Он замирает на месте.
– Вы не узнаете меня, Урсула?
Ее собственное имя, не обрамленное именем мужа, почему-то ее смущает и тревожит. Но лицо капитана ей незнакомо. Она качает головой.
– Прошу прощения, капитан. Я должна вас узнать?
– Я неоднократно бывал в вашем доме на званых обедах, когда Мерида еще была с нами. Вы частенько играли в столовой, прятались под столом. Я иной раз потихоньку подкармливал вас чем-то вкусным, передавал вам кусочки под стол, как щеночку… – Он резко умолкает, смотрит на Урсу широко распахнутыми глазами. – Прошу прощения, я не хотел вас оскорбить. Я всего лишь имел в виду, что вы были веселым, озорным ребенком.
Она улыбается в ответ на его тревогу, легонько сжимает его руку.
– Я ничуть не обиделась, капитан.
– Ты вышла на палубу, жена моя. – Авессалом Корнет стоит перед ними, держась за леер. Он такой сдержанный, такой благочинный. Но что-то в Урсе отзывается паникой при виде мужа, возникшего перед нею внезапно, как шквальный ветер. Она не выдает своего смятения, но уголок ее глаза легонько подергивается в такт участившемуся сердцебиению.
– Капитан пригласил меня на прогулку, муж мой. Хотел показать мне Кристианфьорд.
Авессалом смотрит на скалы так, будто заметил их только сейчас.
– Фьорд назван в честь вашего короля, надо думать.
– Не все с этим согласны, – говорит капитан Лейфссон.
– Что фьорд назван в честь короля?
– Что он наш король. Не все одобряют конвенцию.
– Это закон, – говорит Авессалом без намека на юмор, который явственно слышался в голосе капитана. – Закон не нуждается в одобрении.
– Безусловно, – с легким поклоном отвечает ему капитан. Урса вдруг понимает, что вцепилась в его руку и ослабляет хватку. Скулы Авессалома напряжены, на них играют желваки. – Мы совершаем прогулку по палубе. Не желаете присоединиться?
Авессалом резко дергает головой и снова смотрит на скалы. Урса глядит на его руки, сжимающие леер. Наверное, он молился, пока они не подошли.

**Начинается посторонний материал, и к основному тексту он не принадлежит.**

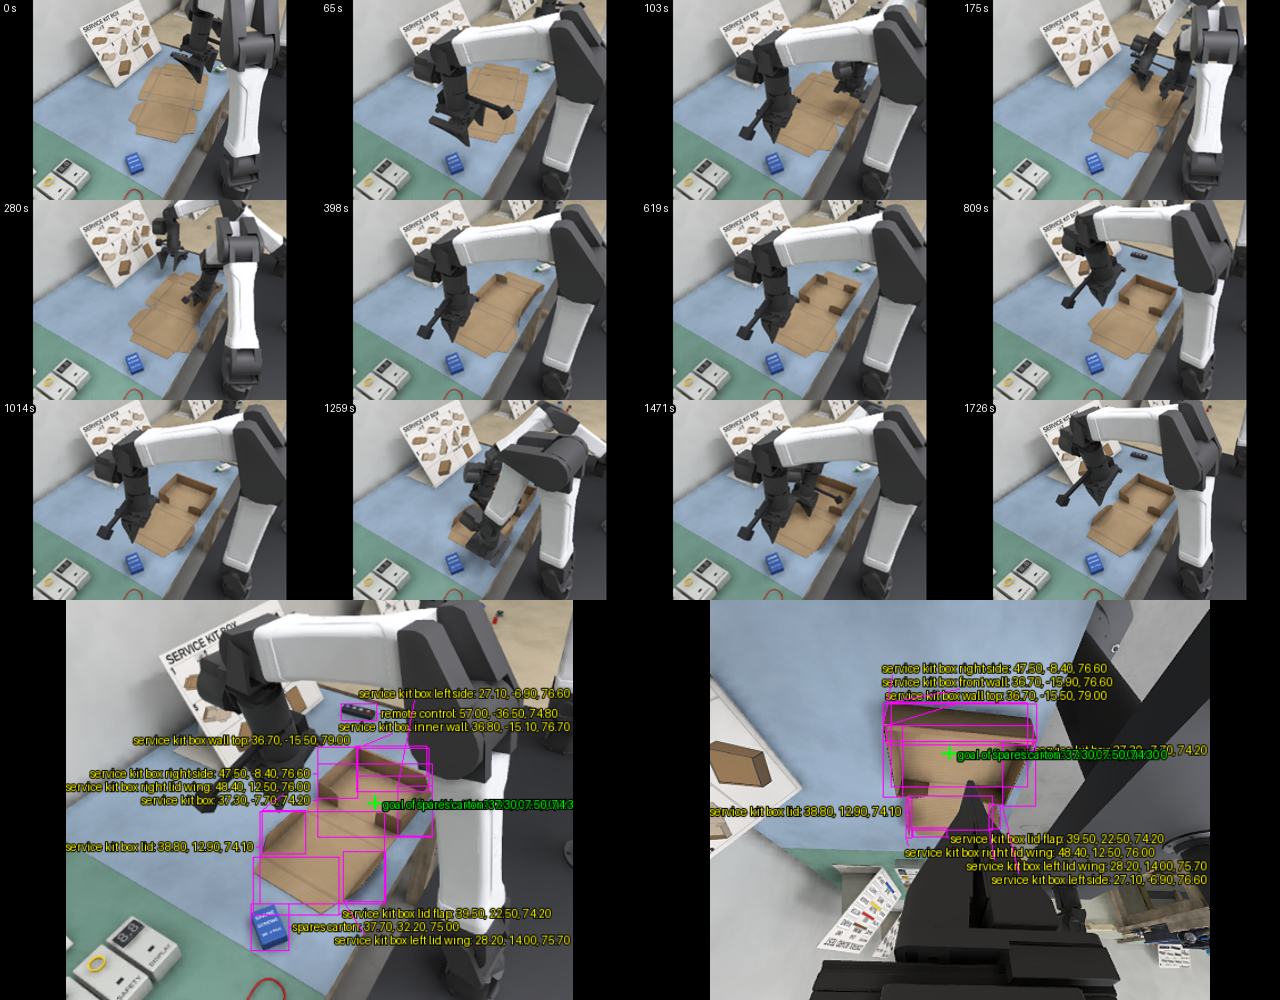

Между ними звенит напряженная тишина. Неожиданная встреча с мужем напомнила Урсе о страхе. Воздух и море пахнут льдом: чистым ничто. Ее пробирает озноб. Внутри все сжимается и как будто затягивается в тугой узел, даже когда она больше не видит Авессалома. Фьорд нависает над нею могучей тенью, под этой пронизывающей прохладой Урса пытается расслабиться.
– Стало быть, вы не помните? – капитан Лейфссон говорит очень тихо, словно почувствовав ее панику.
Эти званые ужины и обеды прекратились, когда Урсе исполнилось одиннадцать. В детстве все взрослые казались ей на одно лицо: все нарядные, недостижимые, старые. Все мужчины обязательно с бородой и усами. Она к ним не приглядывалась, она просто радовалась, что ее допускают в этот удивительный мир взрослого смеха и табачного дыма. Она даже не помнит, как пряталась под столом: наверняка это случалось нечасто, может быть, раз или два, когда папа был погружен в интересную беседу и не замечал ее шалостей, а мама смотрела сквозь пальцы.